“RAF Taking £70M Fighter Jets Apart To Use as Spares” declares the Daily Express in this article.
It isn’t a new story or a new process for the RAF (or any other military air arm). The process dates back to at least the Second World War, maybe further. The process is accepted practice, it controlled and factored in to the purchase of the aircraft.
I blogged about the same thing last year when Air Forces Monthly ran the same story after submitting a Freedom of Information request to the RAF – Typhoon and Spares. I’d recommend you give it a read if you want to know about the process and why it happens.
I’m not sure why the Daily Express has needed to run this story now. Nothing in it is new and the three aircraft they refer to is less than the one per Squadron that is common (Numbers 29(R), 17(R), 3(F) and 11(F) Squadrons operate Typhoons at RAF Coningsby). The total of six aircraft they refer to is correct (as confirmed in the Freedom of Information request made last year) which also means the previous three used for spares have returned to active service.

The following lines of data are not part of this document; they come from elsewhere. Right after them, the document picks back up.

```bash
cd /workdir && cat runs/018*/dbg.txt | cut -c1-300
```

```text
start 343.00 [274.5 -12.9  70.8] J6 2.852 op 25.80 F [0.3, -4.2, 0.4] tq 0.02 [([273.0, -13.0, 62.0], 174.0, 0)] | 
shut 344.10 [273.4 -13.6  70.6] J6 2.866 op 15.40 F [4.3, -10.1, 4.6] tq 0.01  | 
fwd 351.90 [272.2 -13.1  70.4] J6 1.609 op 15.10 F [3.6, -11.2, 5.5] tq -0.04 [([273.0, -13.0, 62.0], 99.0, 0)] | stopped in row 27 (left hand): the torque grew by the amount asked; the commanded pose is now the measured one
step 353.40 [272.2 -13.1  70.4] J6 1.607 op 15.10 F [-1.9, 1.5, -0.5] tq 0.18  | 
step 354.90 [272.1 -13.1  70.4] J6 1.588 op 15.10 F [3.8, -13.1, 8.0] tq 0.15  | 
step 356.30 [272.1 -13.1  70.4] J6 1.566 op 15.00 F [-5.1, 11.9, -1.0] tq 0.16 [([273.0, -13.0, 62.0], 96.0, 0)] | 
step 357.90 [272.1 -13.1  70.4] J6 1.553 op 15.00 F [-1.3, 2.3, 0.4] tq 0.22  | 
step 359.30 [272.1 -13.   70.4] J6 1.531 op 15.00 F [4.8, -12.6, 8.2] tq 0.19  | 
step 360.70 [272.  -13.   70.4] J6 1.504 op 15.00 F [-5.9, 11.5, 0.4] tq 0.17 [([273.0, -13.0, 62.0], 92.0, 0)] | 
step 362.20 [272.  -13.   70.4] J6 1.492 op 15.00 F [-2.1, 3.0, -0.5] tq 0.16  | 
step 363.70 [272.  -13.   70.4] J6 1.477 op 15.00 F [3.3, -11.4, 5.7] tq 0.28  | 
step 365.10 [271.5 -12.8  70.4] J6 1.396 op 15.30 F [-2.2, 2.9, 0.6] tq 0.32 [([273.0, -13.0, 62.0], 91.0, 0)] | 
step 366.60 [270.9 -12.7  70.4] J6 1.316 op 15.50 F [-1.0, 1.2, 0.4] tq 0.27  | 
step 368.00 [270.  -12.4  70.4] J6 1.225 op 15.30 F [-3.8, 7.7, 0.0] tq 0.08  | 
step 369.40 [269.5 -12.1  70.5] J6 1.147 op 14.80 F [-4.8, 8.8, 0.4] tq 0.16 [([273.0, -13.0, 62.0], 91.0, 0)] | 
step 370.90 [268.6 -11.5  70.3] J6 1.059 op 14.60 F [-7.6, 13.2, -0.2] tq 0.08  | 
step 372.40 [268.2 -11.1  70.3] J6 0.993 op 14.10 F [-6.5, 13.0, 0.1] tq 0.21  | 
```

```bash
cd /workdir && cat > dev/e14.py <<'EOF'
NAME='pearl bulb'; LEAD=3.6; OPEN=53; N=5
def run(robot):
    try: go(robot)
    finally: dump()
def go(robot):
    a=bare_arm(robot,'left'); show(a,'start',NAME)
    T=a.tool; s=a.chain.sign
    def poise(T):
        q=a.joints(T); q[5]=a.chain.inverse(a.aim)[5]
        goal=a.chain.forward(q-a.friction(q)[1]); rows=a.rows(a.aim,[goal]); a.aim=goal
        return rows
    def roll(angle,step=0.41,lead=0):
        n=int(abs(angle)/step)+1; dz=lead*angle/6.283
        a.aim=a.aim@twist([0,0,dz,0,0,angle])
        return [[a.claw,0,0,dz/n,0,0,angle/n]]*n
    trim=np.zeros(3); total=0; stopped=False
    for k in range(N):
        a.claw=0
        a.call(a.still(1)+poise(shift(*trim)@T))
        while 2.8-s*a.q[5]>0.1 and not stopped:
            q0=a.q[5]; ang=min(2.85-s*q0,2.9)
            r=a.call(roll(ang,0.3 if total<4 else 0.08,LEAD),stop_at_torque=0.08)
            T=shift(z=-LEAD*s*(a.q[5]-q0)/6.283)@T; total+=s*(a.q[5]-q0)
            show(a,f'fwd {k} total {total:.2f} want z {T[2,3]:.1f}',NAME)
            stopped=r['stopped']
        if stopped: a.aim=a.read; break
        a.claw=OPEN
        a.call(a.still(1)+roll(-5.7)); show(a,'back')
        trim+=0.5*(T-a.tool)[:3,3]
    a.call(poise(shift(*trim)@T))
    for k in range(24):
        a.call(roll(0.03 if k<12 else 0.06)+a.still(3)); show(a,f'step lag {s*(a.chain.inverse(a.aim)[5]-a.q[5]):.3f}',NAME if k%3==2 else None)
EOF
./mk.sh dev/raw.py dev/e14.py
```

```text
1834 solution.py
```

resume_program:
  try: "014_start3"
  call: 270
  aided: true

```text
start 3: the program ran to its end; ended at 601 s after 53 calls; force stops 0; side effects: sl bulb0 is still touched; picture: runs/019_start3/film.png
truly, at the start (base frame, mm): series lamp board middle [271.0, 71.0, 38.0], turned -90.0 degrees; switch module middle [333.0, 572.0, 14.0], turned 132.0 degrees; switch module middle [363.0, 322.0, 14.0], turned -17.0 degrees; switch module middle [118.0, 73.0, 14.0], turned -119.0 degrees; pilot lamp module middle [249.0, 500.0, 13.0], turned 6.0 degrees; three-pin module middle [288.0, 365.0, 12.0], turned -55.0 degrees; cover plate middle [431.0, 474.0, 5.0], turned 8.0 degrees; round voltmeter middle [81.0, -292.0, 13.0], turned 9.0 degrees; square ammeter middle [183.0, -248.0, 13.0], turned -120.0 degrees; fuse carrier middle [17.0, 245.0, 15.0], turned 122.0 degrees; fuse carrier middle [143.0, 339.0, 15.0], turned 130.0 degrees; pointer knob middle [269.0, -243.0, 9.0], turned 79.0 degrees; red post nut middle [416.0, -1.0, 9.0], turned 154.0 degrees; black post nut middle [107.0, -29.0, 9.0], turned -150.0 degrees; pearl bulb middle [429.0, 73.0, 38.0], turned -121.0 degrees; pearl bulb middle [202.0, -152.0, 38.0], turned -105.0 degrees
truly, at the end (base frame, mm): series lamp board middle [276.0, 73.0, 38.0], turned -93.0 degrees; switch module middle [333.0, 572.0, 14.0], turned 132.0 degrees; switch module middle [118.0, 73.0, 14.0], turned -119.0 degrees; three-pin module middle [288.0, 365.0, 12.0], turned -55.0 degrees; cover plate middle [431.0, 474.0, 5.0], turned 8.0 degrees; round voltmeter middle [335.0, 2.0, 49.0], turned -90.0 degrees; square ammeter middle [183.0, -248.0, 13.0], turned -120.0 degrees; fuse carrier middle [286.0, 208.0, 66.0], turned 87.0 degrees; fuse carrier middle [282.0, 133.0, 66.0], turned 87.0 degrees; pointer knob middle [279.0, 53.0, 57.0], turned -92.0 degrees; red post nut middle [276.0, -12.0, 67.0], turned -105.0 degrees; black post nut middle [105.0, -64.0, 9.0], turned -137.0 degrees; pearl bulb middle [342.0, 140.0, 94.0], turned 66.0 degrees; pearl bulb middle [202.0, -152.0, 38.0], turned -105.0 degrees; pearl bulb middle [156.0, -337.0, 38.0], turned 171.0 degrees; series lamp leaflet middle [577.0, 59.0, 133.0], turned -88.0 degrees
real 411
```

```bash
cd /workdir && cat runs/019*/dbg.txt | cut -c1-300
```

The reference to “One of the Typhoons is described as “long-term out of action” and will not fly again” is puzzling. No matter how much they take a Typhoon apart you would still be able to put it back together and restored it to active service. The only thing I can think of is this is a reference to the RAF Typhoon FGR4 (serial ZJ943) that crashed landed at Naval Air Weapons Station China Lake in the US. The crash occurred in April 2008 and was deemed to badly damaged for it to be cost effective to repair. The aircraft was shipped back to RAF Coningsby (via RAF Brize Norton) in January 2009 and would have been spares recovered.